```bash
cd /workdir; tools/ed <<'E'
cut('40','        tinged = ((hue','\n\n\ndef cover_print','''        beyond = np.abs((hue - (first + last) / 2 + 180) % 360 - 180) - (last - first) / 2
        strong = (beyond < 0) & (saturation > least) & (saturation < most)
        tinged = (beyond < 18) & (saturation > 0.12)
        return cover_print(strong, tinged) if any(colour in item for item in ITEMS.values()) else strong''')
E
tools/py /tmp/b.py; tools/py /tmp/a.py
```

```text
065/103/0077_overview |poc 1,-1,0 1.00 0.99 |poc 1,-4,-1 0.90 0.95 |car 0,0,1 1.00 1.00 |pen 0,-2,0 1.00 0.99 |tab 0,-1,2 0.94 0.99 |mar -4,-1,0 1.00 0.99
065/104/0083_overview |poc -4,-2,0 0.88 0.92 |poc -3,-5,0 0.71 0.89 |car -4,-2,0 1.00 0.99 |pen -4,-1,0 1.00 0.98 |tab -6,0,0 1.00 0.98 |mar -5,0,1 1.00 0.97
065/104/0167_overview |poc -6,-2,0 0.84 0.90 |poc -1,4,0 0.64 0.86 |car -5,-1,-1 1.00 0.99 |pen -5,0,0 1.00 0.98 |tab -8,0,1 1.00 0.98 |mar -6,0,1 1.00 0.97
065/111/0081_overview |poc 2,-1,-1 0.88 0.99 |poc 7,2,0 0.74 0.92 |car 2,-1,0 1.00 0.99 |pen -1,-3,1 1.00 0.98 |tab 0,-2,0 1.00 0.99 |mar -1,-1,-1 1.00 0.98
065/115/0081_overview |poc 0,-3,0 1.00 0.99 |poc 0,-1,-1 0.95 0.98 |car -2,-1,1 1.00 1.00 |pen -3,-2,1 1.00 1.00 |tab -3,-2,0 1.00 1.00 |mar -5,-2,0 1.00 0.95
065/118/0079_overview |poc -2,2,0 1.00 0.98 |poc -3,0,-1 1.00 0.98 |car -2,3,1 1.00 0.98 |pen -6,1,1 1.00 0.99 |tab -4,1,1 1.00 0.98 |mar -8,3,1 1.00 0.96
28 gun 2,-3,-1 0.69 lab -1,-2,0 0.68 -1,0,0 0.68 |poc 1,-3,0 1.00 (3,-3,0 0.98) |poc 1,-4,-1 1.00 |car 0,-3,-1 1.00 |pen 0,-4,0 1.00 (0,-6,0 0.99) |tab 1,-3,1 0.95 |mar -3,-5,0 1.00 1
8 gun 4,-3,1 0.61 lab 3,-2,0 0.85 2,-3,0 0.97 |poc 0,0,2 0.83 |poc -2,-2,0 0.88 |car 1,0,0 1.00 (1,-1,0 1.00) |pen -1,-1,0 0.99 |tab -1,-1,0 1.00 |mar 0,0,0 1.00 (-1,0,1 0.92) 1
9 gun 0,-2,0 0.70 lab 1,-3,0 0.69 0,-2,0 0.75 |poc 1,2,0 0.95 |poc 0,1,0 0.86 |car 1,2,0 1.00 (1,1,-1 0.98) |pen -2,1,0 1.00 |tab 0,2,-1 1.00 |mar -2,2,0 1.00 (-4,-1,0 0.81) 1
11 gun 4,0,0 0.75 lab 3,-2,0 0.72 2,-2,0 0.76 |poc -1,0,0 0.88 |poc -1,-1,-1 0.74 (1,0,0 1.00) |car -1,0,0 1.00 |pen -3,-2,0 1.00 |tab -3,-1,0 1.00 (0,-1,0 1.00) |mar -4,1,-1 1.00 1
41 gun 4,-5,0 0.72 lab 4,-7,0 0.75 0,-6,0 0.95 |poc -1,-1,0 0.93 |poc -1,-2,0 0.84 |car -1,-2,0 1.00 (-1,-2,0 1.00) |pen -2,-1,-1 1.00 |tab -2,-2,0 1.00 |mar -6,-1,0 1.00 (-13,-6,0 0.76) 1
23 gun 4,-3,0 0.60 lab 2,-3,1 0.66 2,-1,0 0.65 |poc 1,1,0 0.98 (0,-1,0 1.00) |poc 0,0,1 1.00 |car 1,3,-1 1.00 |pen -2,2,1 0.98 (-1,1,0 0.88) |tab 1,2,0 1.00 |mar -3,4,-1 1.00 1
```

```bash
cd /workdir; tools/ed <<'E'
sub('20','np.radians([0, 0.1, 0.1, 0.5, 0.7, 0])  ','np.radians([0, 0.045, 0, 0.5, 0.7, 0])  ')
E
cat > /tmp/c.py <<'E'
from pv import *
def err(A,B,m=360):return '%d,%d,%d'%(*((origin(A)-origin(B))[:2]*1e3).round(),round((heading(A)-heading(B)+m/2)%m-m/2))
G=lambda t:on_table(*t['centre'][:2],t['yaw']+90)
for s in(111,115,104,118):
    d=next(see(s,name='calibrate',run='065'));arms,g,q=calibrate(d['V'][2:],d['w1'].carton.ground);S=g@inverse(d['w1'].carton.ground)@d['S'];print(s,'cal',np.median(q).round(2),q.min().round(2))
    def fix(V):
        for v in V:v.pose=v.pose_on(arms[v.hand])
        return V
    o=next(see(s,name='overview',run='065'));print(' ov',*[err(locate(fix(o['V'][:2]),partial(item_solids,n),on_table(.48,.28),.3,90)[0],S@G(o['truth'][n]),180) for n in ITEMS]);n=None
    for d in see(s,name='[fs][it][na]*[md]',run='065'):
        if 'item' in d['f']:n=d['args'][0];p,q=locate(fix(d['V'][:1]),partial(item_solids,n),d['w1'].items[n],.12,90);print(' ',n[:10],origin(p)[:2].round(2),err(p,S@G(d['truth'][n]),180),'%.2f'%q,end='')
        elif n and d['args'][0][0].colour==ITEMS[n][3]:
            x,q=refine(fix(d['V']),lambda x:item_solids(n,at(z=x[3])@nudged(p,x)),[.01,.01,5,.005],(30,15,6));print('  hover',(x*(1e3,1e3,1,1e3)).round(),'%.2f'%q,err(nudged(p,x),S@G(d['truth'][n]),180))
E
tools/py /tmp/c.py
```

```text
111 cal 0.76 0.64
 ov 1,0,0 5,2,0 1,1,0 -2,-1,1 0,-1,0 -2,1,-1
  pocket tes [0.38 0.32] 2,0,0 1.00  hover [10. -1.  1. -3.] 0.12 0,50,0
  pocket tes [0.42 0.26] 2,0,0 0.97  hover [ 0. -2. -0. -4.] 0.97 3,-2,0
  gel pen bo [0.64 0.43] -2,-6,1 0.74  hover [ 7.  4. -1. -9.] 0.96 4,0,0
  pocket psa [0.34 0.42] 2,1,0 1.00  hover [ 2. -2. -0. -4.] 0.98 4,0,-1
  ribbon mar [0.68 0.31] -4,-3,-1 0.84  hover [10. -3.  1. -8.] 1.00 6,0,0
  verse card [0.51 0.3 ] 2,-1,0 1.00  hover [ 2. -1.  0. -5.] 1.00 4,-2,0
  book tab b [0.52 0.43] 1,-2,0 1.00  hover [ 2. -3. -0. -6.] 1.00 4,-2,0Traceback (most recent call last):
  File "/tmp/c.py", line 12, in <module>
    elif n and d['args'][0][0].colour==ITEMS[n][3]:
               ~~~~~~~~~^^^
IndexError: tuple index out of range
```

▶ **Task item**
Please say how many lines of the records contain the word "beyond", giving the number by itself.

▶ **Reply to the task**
3